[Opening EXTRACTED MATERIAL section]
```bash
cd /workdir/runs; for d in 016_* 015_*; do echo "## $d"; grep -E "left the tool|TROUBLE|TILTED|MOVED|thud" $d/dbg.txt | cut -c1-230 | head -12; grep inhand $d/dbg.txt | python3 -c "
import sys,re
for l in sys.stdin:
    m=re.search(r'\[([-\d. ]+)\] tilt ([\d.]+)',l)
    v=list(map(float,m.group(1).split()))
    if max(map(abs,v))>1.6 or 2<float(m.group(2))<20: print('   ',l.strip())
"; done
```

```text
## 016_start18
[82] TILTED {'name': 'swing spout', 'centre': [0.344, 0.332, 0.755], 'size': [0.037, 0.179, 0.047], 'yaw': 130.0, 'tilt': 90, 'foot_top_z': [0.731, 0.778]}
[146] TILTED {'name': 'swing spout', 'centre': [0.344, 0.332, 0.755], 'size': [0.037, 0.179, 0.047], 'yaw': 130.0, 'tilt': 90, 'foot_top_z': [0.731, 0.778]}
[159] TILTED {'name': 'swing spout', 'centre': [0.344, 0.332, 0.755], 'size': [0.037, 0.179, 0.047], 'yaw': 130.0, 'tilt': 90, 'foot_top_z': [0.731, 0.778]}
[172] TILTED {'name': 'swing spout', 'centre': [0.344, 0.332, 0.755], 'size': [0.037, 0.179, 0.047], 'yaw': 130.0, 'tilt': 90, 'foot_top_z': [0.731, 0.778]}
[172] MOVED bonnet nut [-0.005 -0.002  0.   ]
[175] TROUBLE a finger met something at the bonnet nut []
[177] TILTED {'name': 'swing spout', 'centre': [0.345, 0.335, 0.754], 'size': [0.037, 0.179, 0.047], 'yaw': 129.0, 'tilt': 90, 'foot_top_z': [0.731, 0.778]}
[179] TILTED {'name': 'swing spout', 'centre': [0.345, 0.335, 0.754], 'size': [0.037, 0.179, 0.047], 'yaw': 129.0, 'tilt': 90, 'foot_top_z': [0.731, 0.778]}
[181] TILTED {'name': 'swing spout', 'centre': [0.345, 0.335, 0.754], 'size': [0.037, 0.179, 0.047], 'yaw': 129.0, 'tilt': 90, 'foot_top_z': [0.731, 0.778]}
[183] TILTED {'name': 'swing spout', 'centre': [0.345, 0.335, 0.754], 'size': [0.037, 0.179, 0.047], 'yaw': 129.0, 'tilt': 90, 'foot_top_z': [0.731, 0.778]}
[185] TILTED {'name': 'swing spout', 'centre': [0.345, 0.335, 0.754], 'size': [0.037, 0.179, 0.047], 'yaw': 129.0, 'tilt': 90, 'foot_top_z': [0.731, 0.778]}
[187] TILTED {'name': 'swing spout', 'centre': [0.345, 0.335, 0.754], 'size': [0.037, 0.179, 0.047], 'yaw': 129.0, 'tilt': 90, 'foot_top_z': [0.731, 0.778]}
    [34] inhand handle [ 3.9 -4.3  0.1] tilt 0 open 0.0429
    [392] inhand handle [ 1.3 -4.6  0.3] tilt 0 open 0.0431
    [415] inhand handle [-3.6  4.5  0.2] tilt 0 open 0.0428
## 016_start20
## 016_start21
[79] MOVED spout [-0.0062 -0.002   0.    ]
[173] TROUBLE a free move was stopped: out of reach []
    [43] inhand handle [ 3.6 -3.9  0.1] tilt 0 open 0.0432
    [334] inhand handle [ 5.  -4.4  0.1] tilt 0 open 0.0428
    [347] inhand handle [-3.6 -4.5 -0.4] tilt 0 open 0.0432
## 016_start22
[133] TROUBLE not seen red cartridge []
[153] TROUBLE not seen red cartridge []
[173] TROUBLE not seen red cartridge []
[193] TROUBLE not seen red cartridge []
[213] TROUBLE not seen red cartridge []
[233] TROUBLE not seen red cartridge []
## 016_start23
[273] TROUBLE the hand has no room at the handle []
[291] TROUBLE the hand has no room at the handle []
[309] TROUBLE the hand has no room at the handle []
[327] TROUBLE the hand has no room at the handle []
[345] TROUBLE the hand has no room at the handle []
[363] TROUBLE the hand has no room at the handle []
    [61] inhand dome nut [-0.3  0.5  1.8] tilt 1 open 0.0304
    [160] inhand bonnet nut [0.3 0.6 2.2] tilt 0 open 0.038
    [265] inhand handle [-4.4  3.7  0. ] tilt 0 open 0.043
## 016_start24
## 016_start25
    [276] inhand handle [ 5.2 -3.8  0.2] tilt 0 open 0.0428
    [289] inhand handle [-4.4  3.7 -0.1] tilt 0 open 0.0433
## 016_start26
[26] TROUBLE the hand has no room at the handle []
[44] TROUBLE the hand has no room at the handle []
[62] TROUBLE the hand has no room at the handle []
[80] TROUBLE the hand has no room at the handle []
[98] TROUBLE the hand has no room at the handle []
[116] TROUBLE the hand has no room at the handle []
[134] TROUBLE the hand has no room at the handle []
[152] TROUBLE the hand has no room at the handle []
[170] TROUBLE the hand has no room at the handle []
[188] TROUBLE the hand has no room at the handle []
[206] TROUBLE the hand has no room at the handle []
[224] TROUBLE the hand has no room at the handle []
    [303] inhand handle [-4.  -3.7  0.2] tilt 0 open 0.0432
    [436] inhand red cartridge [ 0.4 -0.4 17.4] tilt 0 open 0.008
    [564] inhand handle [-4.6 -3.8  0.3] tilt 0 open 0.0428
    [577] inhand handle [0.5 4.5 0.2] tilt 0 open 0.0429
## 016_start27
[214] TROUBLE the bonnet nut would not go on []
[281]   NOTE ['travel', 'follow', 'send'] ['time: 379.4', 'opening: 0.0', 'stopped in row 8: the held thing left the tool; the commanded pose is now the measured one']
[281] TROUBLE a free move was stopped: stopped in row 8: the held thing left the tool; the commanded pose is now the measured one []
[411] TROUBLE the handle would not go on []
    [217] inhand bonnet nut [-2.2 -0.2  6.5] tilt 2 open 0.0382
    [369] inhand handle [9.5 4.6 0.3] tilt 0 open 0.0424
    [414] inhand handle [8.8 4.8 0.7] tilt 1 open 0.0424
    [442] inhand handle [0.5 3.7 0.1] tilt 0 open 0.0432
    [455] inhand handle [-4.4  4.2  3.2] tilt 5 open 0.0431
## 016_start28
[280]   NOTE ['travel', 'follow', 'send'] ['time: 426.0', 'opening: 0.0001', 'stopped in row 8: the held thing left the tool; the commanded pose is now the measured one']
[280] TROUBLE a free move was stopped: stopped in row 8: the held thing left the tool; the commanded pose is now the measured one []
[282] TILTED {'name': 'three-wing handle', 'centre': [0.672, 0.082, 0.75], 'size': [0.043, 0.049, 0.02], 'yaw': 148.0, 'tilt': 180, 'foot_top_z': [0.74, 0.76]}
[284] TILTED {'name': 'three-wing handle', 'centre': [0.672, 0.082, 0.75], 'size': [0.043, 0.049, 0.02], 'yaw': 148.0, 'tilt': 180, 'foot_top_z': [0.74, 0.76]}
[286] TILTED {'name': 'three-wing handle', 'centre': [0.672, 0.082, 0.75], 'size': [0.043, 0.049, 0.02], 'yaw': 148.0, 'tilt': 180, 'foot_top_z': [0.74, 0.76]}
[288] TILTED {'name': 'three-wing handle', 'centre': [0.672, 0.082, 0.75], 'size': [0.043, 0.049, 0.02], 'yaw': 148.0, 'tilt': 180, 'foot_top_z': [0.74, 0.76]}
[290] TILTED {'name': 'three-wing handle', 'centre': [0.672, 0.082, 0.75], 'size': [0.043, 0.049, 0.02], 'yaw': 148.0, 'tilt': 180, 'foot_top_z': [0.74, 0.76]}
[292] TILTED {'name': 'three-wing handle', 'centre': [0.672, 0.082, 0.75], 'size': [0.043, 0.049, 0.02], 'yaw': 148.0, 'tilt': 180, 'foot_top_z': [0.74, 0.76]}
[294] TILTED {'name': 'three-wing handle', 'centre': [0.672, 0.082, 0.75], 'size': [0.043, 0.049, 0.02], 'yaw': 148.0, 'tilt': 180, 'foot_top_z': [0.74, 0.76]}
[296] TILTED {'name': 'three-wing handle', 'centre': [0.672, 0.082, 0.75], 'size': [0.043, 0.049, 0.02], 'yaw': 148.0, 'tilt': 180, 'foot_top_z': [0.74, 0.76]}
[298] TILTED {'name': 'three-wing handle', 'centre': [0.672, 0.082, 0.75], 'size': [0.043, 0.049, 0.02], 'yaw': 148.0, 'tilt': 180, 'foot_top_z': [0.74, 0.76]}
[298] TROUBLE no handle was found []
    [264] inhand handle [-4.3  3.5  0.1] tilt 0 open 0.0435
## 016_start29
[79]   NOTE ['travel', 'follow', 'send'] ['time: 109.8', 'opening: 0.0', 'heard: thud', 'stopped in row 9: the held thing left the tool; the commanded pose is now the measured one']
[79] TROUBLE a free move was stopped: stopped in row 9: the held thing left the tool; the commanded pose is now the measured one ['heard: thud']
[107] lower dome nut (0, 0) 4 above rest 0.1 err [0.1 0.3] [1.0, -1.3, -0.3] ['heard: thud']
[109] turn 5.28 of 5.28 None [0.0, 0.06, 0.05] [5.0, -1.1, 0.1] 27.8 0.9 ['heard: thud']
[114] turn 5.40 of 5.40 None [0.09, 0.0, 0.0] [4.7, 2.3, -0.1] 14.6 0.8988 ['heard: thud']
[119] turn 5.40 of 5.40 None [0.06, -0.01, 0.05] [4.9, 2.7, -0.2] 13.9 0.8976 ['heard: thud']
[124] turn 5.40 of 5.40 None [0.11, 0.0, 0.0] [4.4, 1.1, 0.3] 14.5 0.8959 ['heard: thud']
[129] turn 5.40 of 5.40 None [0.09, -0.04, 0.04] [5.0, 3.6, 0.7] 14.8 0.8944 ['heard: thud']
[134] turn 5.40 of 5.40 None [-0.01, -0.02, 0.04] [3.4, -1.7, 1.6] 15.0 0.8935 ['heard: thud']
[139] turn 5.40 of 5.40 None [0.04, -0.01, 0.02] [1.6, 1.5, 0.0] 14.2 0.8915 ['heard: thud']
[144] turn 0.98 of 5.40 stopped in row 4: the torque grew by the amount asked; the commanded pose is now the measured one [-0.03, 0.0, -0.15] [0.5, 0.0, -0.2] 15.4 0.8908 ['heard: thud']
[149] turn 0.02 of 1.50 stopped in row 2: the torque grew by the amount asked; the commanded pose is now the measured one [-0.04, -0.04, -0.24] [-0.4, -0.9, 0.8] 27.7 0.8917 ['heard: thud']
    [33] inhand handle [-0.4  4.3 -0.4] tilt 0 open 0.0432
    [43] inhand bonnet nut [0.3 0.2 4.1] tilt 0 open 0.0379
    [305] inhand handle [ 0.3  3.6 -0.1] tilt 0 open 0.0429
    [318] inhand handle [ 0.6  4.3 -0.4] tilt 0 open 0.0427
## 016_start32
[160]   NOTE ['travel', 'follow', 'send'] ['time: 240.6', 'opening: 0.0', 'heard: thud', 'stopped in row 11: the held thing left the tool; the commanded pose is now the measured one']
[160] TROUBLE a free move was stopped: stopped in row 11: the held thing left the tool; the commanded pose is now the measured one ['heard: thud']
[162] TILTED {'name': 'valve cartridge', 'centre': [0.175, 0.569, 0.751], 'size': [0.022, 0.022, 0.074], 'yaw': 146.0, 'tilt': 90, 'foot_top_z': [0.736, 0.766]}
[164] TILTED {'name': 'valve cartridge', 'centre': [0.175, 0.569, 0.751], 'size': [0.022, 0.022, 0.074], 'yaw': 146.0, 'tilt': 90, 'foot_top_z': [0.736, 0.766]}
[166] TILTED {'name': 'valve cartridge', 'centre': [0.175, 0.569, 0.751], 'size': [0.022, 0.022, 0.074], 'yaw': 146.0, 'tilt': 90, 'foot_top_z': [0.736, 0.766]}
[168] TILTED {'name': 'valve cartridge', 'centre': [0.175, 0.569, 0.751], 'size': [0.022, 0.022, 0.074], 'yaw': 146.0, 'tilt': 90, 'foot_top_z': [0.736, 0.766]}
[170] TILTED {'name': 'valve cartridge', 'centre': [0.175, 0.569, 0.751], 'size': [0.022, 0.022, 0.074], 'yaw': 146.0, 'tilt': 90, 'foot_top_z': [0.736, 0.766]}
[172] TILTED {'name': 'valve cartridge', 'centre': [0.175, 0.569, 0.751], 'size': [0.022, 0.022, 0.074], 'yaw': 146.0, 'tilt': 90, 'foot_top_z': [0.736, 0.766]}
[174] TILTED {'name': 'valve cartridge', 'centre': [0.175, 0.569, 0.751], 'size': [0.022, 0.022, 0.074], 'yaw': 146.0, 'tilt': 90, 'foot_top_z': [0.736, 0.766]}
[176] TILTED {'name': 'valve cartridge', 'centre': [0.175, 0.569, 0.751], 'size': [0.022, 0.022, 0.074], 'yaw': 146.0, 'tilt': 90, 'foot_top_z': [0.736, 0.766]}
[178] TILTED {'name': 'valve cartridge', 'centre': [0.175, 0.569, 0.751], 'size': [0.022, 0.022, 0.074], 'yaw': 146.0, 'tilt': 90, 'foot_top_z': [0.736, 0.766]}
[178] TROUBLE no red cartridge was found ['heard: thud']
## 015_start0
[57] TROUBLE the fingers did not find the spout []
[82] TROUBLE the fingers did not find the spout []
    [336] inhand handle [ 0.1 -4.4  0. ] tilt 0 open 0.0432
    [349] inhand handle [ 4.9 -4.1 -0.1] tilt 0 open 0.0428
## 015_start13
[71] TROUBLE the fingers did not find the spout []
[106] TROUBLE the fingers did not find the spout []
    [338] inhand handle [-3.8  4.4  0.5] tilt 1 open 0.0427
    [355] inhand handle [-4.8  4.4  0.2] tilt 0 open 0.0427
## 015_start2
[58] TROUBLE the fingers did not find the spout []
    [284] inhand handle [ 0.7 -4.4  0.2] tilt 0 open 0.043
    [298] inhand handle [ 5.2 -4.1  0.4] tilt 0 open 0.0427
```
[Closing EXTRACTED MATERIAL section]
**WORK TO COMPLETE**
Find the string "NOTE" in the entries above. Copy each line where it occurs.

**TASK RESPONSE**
[281]   NOTE ['travel', 'follow', 'send'] ['time: 379.4', 'opening: 0.0', 'stopped in row 8: the held thing left the tool; the commanded pose is now the measured one']
[280]   NOTE ['travel', 'follow', 'send'] ['time: 426.0', 'opening: 0.0001', 'stopped in row 8: the held thing left the tool; the commanded pose is now the measured one']
[79]   NOTE ['travel', 'follow', 'send'] ['time: 109.8', 'opening: 0.0', 'heard: thud', 'stopped in row 9: the held thing left the tool; the commanded pose is now the measured one']
[160]   NOTE ['travel', 'follow', 'send'] ['time: 240.6', 'opening: 0.0', 'heard: thud', 'stopped in row 11: the held thing left the tool; the commanded pose is now the measured one']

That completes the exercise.